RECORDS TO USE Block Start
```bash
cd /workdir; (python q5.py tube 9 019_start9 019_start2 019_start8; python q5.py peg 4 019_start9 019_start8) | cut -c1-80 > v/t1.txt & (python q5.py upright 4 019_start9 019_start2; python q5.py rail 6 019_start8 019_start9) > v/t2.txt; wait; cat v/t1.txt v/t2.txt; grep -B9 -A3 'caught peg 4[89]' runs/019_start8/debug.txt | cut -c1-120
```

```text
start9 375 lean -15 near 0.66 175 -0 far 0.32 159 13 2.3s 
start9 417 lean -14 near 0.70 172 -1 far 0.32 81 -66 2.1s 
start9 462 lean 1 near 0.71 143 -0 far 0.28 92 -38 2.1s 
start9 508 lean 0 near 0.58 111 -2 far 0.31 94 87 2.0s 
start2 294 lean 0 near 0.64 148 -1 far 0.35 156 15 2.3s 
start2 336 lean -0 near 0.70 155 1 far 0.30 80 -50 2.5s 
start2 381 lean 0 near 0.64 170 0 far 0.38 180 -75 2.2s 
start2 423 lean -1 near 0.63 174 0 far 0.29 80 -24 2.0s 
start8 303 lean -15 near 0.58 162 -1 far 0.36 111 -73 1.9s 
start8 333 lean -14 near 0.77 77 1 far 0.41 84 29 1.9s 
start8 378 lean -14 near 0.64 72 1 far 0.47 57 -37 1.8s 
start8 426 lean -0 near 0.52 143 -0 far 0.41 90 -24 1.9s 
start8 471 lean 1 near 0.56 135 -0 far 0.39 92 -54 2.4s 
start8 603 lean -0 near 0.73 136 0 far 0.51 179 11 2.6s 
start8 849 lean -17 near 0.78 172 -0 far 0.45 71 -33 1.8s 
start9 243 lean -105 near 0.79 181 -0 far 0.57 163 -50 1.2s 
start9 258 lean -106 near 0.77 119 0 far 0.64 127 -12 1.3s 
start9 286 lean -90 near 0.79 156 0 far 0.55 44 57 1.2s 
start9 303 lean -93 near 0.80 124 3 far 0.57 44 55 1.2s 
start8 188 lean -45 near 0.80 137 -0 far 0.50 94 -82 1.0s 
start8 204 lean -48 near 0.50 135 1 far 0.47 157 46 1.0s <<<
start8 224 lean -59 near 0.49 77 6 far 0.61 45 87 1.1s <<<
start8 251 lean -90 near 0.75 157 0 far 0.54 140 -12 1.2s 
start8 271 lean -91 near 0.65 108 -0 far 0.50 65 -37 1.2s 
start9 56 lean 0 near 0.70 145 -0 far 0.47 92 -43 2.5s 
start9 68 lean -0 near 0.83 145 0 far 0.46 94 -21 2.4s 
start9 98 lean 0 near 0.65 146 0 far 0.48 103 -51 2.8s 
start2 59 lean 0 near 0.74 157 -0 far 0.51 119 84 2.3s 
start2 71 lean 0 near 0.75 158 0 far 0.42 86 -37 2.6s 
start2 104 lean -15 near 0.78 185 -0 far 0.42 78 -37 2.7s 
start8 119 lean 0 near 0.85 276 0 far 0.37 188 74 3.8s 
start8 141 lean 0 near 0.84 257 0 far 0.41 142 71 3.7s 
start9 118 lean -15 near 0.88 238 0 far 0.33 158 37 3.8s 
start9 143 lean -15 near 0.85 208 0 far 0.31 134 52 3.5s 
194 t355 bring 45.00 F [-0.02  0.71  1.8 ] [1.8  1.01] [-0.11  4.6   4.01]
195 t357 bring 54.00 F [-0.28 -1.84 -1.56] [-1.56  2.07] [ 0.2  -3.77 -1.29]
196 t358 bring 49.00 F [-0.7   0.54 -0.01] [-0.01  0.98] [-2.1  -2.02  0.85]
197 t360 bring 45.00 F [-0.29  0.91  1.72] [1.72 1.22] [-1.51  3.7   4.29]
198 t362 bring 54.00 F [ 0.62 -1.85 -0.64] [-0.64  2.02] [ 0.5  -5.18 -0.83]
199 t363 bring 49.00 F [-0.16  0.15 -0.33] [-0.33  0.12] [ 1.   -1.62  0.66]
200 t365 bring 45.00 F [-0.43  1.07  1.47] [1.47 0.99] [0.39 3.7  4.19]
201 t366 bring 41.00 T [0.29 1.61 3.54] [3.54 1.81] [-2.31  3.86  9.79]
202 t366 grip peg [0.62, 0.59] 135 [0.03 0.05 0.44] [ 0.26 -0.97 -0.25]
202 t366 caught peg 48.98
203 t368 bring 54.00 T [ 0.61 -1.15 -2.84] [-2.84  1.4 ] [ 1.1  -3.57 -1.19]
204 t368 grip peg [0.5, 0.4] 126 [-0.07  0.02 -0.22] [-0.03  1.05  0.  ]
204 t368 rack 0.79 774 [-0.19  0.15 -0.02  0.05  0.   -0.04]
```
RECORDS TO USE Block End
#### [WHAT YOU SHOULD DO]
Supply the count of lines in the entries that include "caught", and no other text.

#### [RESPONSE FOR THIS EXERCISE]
2